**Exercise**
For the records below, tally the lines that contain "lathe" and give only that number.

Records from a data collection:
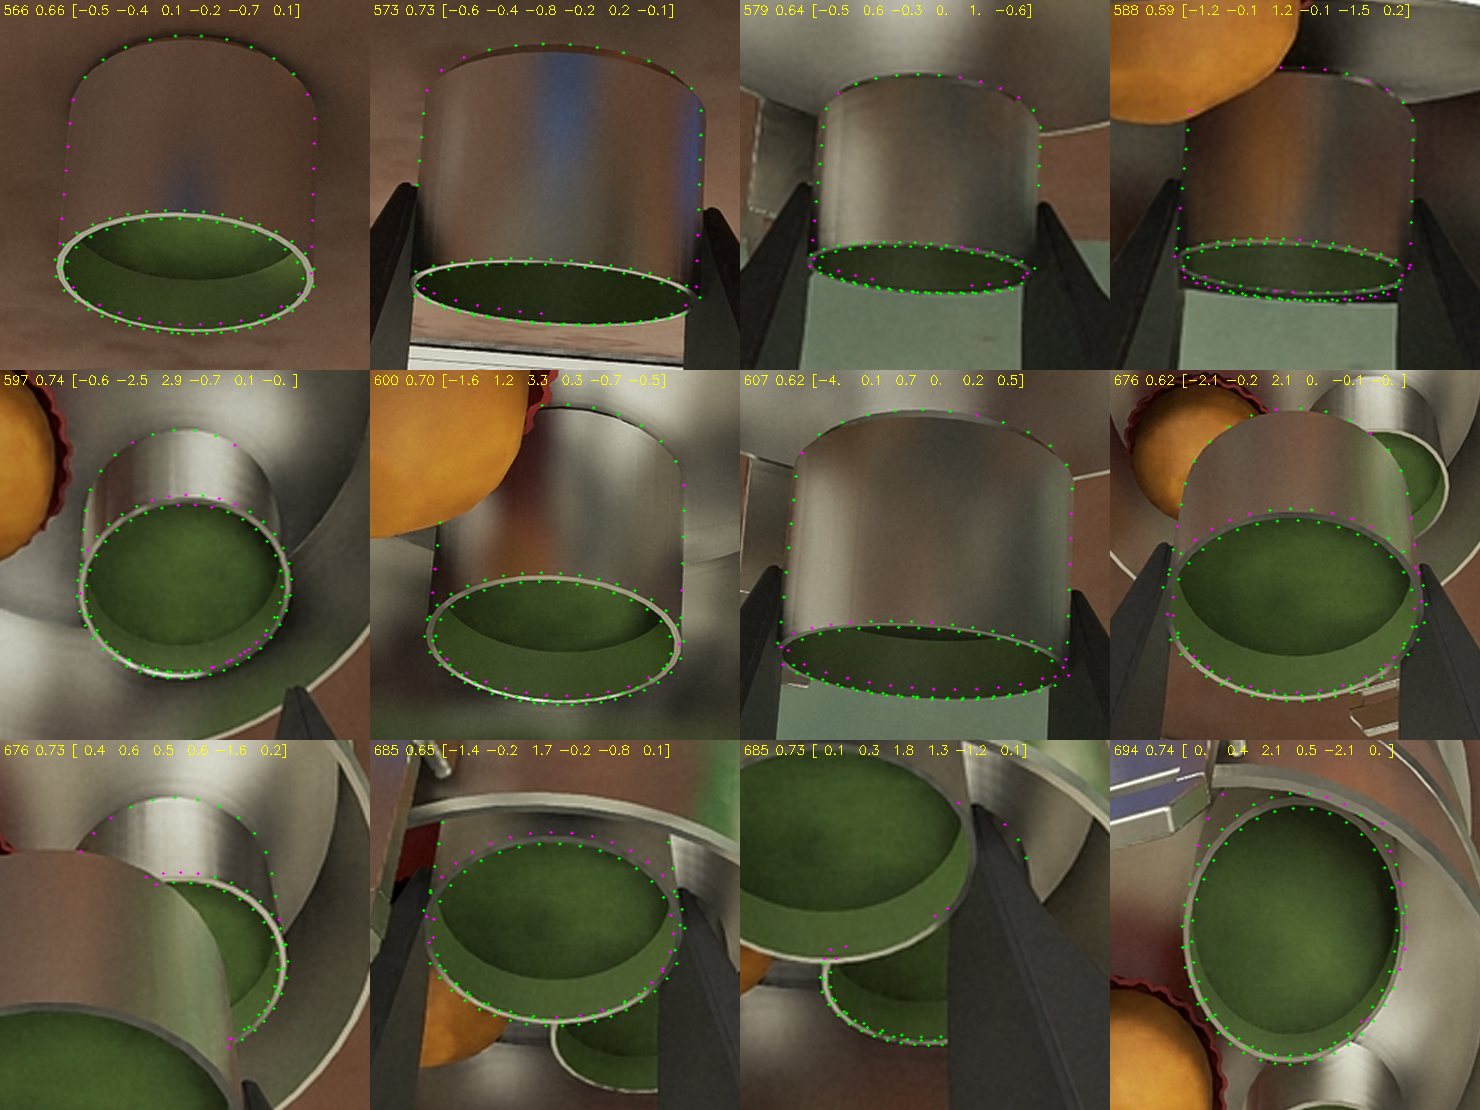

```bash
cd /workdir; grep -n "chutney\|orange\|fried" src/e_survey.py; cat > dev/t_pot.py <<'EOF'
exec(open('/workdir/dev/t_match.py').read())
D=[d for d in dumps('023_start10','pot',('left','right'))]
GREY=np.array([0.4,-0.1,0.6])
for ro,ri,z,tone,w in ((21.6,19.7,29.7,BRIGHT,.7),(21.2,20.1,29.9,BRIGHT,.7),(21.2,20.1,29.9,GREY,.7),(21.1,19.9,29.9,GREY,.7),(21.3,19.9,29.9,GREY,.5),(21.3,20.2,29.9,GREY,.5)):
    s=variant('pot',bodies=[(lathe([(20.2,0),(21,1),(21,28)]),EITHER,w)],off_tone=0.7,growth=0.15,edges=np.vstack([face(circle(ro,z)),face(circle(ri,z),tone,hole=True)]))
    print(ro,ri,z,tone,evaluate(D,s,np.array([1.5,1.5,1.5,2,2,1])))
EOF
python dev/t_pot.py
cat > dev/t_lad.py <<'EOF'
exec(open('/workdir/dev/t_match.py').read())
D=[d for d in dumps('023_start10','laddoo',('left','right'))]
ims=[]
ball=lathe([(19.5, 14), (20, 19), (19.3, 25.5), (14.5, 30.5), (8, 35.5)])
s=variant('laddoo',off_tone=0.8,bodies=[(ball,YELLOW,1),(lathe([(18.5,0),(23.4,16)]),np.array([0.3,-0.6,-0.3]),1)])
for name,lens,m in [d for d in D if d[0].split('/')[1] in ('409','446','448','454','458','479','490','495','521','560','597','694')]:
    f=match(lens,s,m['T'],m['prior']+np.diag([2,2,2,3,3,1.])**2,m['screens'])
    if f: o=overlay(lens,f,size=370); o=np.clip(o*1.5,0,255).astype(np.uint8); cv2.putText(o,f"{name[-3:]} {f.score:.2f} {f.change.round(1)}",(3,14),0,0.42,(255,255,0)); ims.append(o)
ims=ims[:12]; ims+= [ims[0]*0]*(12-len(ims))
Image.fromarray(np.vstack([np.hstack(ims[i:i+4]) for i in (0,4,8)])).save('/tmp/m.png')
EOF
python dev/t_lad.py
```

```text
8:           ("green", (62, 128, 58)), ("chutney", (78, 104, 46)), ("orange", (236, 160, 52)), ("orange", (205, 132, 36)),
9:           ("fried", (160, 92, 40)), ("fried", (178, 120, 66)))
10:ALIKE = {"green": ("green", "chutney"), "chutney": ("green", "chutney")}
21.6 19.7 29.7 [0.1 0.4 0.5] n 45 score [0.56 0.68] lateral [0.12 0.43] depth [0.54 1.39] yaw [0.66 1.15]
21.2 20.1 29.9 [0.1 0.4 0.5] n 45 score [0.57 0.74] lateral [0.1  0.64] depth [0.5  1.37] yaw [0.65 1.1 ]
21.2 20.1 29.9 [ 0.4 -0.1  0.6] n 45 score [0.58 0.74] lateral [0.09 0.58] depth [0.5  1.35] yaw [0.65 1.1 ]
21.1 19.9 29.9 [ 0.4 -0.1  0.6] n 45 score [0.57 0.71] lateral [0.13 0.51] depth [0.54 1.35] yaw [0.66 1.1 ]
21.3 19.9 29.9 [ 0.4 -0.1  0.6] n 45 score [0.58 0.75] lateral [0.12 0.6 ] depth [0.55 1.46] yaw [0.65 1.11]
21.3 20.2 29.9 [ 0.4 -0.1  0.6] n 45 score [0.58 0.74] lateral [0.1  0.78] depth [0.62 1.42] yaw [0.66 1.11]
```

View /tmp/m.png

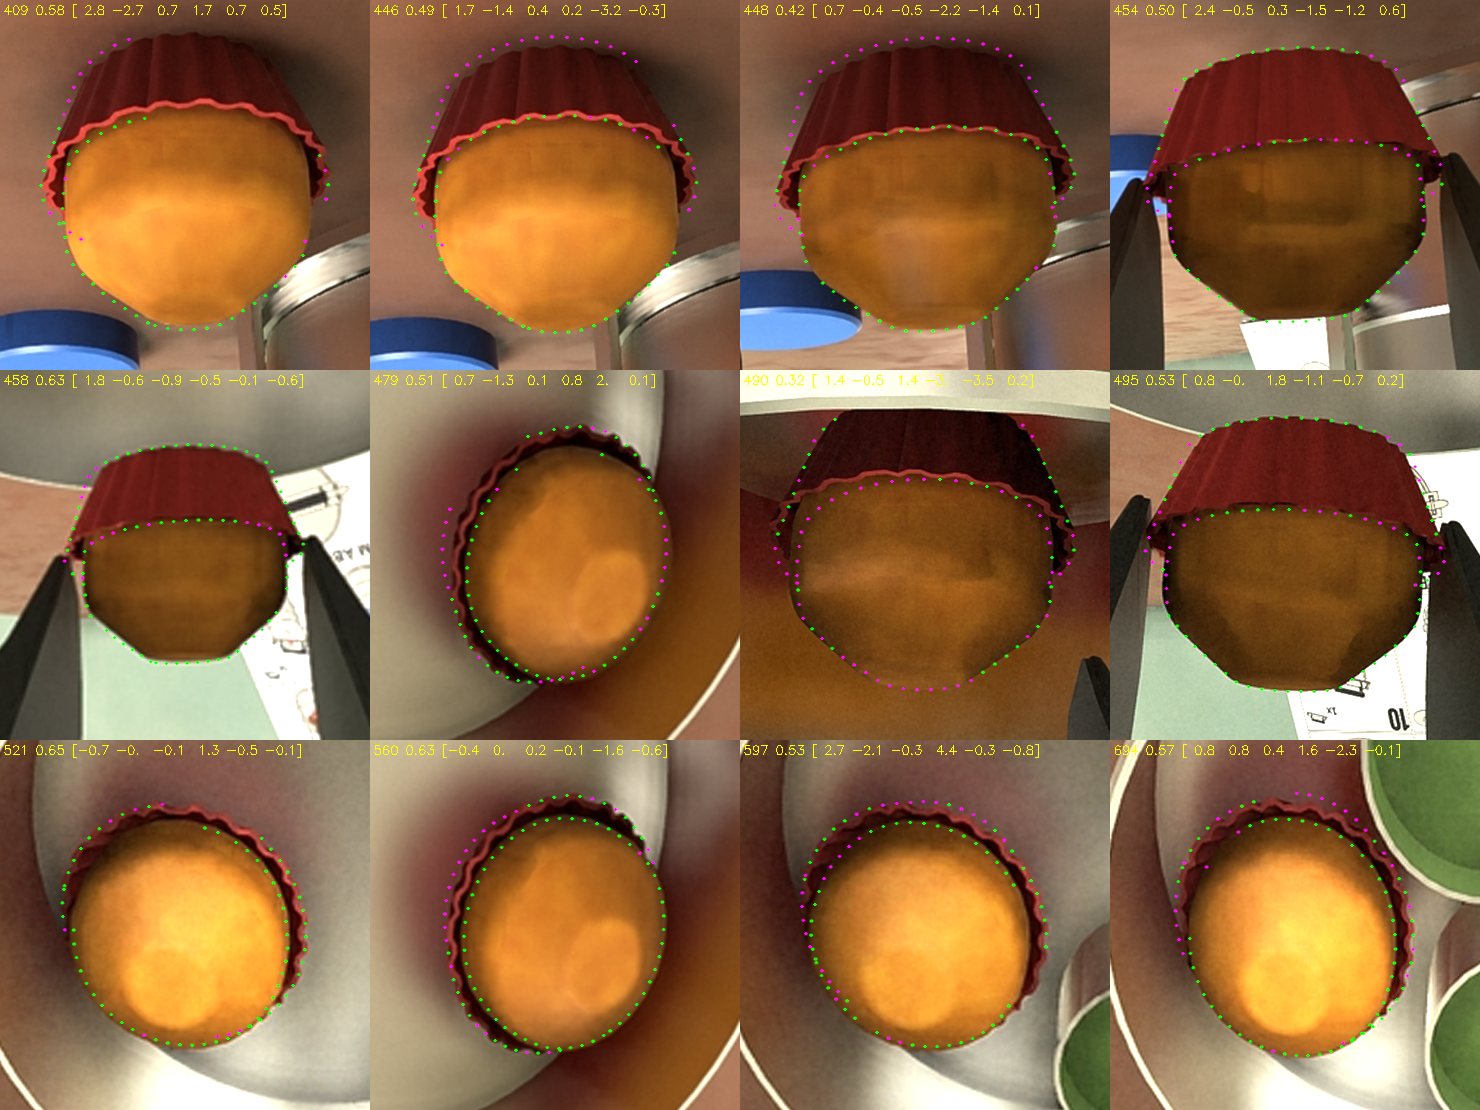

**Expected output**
3